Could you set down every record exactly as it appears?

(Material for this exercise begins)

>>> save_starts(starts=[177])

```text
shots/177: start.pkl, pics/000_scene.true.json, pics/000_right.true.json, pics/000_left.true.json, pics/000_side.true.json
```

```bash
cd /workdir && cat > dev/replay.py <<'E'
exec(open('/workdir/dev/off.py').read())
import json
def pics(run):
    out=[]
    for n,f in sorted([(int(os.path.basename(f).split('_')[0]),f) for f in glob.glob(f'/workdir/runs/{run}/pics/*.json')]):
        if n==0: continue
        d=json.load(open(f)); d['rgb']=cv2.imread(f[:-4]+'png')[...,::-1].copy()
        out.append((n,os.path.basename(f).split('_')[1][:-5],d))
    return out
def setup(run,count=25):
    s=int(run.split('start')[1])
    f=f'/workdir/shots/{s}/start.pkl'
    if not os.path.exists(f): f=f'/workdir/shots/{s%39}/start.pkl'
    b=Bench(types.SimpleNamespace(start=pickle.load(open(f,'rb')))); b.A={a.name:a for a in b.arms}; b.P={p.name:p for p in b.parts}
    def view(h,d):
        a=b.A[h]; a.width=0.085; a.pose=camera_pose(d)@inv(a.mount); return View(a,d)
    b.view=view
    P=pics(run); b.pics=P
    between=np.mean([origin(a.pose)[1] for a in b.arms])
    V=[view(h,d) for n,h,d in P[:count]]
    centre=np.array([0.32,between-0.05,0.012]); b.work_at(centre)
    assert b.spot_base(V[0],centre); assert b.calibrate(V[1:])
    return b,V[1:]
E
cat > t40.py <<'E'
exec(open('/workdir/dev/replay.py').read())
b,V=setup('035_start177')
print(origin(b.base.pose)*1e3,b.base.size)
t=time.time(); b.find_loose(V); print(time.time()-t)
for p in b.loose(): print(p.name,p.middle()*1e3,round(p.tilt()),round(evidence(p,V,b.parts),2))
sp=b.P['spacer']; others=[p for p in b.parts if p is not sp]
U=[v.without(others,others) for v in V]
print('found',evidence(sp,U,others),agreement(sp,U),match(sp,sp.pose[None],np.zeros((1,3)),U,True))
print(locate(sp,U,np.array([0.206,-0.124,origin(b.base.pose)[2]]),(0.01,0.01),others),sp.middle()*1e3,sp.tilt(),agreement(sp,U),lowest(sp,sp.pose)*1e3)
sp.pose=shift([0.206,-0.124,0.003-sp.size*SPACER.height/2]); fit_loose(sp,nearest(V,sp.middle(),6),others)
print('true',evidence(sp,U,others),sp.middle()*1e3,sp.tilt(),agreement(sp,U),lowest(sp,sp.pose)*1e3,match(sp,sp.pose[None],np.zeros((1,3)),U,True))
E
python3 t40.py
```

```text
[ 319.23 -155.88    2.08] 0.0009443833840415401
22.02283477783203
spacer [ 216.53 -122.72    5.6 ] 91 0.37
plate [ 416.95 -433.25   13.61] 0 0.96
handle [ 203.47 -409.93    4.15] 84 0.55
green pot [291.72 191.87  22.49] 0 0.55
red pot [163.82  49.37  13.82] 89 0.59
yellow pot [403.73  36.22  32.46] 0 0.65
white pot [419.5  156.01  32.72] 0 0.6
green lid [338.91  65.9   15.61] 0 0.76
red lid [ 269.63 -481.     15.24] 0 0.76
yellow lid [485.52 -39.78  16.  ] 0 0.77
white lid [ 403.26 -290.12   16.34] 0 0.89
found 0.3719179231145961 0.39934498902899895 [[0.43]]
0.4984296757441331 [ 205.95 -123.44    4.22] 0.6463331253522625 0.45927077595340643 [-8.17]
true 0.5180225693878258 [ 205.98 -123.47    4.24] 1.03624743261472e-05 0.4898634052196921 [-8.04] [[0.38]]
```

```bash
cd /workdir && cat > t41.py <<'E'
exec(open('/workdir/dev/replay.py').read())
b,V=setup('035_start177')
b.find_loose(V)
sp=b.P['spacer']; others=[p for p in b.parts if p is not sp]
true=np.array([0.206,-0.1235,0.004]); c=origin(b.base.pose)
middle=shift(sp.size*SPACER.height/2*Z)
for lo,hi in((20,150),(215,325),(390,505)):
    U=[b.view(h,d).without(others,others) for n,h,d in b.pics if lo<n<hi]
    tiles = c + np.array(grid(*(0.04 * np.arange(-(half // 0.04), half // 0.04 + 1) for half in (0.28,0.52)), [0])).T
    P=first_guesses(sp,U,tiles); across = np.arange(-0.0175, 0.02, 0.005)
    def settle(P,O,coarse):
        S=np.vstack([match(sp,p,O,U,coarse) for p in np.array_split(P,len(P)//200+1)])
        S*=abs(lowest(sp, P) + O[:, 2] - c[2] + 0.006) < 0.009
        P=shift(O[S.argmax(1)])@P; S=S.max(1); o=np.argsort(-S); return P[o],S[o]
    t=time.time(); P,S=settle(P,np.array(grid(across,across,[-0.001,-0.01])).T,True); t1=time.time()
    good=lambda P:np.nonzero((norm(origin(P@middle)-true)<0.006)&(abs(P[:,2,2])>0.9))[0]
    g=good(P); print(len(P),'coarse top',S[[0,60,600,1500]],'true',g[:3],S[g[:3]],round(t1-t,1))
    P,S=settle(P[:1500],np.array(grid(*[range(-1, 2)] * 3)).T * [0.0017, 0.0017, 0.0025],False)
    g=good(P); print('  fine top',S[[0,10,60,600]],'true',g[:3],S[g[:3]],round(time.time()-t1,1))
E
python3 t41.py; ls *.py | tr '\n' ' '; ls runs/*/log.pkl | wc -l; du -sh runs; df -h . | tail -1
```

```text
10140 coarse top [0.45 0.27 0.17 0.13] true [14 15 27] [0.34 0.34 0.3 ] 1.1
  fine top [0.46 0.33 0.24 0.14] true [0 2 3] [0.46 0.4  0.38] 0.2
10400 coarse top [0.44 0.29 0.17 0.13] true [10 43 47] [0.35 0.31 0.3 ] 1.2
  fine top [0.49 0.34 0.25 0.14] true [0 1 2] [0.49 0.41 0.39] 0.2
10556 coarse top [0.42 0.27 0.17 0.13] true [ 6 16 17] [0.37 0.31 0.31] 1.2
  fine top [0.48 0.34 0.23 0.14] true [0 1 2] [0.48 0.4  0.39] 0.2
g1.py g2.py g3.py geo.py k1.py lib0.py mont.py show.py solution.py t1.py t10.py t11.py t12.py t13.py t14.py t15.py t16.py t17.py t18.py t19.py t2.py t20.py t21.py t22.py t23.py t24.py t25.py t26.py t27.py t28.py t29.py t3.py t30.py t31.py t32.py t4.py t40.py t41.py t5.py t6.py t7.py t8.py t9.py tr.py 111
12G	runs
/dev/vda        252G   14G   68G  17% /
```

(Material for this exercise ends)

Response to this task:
>>> save_starts(starts=[177])

```text
shots/177: start.pkl, pics/000_scene.true.json, pics/000_right.true.json, pics/000_left.true.json, pics/000_side.true.json
```

```bash
cd /workdir && cat > dev/replay.py <<'E'
exec(open('/workdir/dev/off.py').read())
import json
def pics(run):
    out=[]
    for n,f in sorted([(int(os.path.basename(f).split('_')[0]),f) for f in glob.glob(f'/workdir/runs/{run}/pics/*.json')]):
        if n==0: continue
        d=json.load(open(f)); d['rgb']=cv2.imread(f[:-4]+'png')[...,::-1].copy()
        out.append((n,os.path.basename(f).split('_')[1][:-5],d))
    return out
def setup(run,count=25):
    s=int(run.split('start')[1])
    f=f'/workdir/shots/{s}/start.pkl'
    if not os.path.exists(f): f=f'/workdir/shots/{s%39}/start.pkl'
    b=Bench(types.SimpleNamespace(start=pickle.load(open(f,'rb')))); b.A={a.name:a for a in b.arms}; b.P={p.name:p for p in b.parts}
    def view(h,d):
        a=b.A[h]; a.width=0.085; a.pose=camera_pose(d)@inv(a.mount); return View(a,d)
    b.view=view
    P=pics(run); b.pics=P
    between=np.mean([origin(a.pose)[1] for a in b.arms])
    V=[view(h,d) for n,h,d in P[:count]]
    centre=np.array([0.32,between-0.05,0.012]); b.work_at(centre)
    assert b.spot_base(V[0],centre); assert b.calibrate(V[1:])
    return b,V[1:]
E
cat > t40.py <<'E'
exec(open('/workdir/dev/replay.py').read())
b,V=setup('035_start177')
print(origin(b.base.pose)*1e3,b.base.size)
t=time.time(); b.find_loose(V); print(time.time()-t)
for p in b.loose(): print(p.name,p.middle()*1e3,round(p.tilt()),round(evidence(p,V,b.parts),2))
sp=b.P['spacer']; others=[p for p in b.parts if p is not sp]
U=[v.without(others,others) for v in V]
print('found',evidence(sp,U,others),agreement(sp,U),match(sp,sp.pose[None],np.zeros((1,3)),U,True))
print(locate(sp,U,np.array([0.206,-0.124,origin(b.base.pose)[2]]),(0.01,0.01),others),sp.middle()*1e3,sp.tilt(),agreement(sp,U),lowest(sp,sp.pose)*1e3)
sp.pose=shift([0.206,-0.124,0.003-sp.size*SPACER.height/2]); fit_loose(sp,nearest(V,sp.middle(),6),others)
print('true',evidence(sp,U,others),sp.middle()*1e3,sp.tilt(),agreement(sp,U),lowest(sp,sp.pose)*1e3,match(sp,sp.pose[None],np.zeros((1,3)),U,True))
E
python3 t40.py
```

```text
[ 319.23 -155.88    2.08] 0.0009443833840415401
22.02283477783203
spacer [ 216.53 -122.72    5.6 ] 91 0.37
plate [ 416.95 -433.25   13.61] 0 0.96
handle [ 203.47 -409.93    4.15] 84 0.55
green pot [291.72 191.87  22.49] 0 0.55
red pot [163.82  49.37  13.82] 89 0.59
yellow pot [403.73  36.22  32.46] 0 0.65
white pot [419.5  156.01  32.72] 0 0.6
green lid [338.91  65.9   15.61] 0 0.76
red lid [ 269.63 -481.     15.24] 0 0.76
yellow lid [485.52 -39.78  16.  ] 0 0.77
white lid [ 403.26 -290.12   16.34] 0 0.89
found 0.3719179231145961 0.39934498902899895 [[0.43]]
0.4984296757441331 [ 205.95 -123.44    4.22] 0.6463331253522625 0.45927077595340643 [-8.17]
true 0.5180225693878258 [ 205.98 -123.47    4.24] 1.03624743261472e-05 0.4898634052196921 [-8.04] [[0.38]]
```

```bash
cd /workdir && cat > t41.py <<'E'
exec(open('/workdir/dev/replay.py').read())
b,V=setup('035_start177')
b.find_loose(V)
sp=b.P['spacer']; others=[p for p in b.parts if p is not sp]
true=np.array([0.206,-0.1235,0.004]); c=origin(b.base.pose)
middle=shift(sp.size*SPACER.height/2*Z)
for lo,hi in((20,150),(215,325),(390,505)):
    U=[b.view(h,d).without(others,others) for n,h,d in b.pics if lo<n<hi]
    tiles = c + np.array(grid(*(0.04 * np.arange(-(half // 0.04), half // 0.04 + 1) for half in (0.28,0.52)), [0])).T
    P=first_guesses(sp,U,tiles); across = np.arange(-0.0175, 0.02, 0.005)
    def settle(P,O,coarse):
        S=np.vstack([match(sp,p,O,U,coarse) for p in np.array_split(P,len(P)//200+1)])
        S*=abs(lowest(sp, P) + O[:, 2] - c[2] + 0.006) < 0.009
        P=shift(O[S.argmax(1)])@P; S=S.max(1); o=np.argsort(-S); return P[o],S[o]
    t=time.time(); P,S=settle(P,np.array(grid(across,across,[-0.001,-0.01])).T,True); t1=time.time()
    good=lambda P:np.nonzero((norm(origin(P@middle)-true)<0.006)&(abs(P[:,2,2])>0.9))[0]
    g=good(P); print(len(P),'coarse top',S[[0,60,600,1500]],'true',g[:3],S[g[:3]],round(t1-t,1))
    P,S=settle(P[:1500],np.array(grid(*[range(-1, 2)] * 3)).T * [0.0017, 0.0017, 0.0025],False)
    g=good(P); print('  fine top',S[[0,10,60,600]],'true',g[:3],S[g[:3]],round(time.time()-t1,1))
E
python3 t41.py; ls *.py | tr '\n' ' '; ls runs/*/log.pkl | wc -l; du -sh runs; df -h . | tail -1
```

```text
10140 coarse top [0.45 0.27 0.17 0.13] true [14 15 27] [0.34 0.34 0.3 ] 1.1
  fine top [0.46 0.33 0.24 0.14] true [0 2 3] [0.46 0.4  0.38] 0.2
10400 coarse top [0.44 0.29 0.17 0.13] true [10 43 47] [0.35 0.31 0.3 ] 1.2
  fine top [0.49 0.34 0.25 0.14] true [0 1 2] [0.49 0.41 0.39] 0.2
10556 coarse top [0.42 0.27 0.17 0.13] true [ 6 16 17] [0.37 0.31 0.31] 1.2
  fine top [0.48 0.34 0.23 0.14] true [0 1 2] [0.48 0.4  0.39] 0.2
g1.py g2.py g3.py geo.py k1.py lib0.py mont.py show.py solution.py t1.py t10.py t11.py t12.py t13.py t14.py t15.py t16.py t17.py t18.py t19.py t2.py t20.py t21.py t22.py t23.py t24.py t25.py t26.py t27.py t28.py t29.py t3.py t30.py t31.py t32.py t4.py t40.py t41.py t5.py t6.py t7.py t8.py t9.py tr.py 111
12G	runs
/dev/vda        252G   14G   68G  17% /
```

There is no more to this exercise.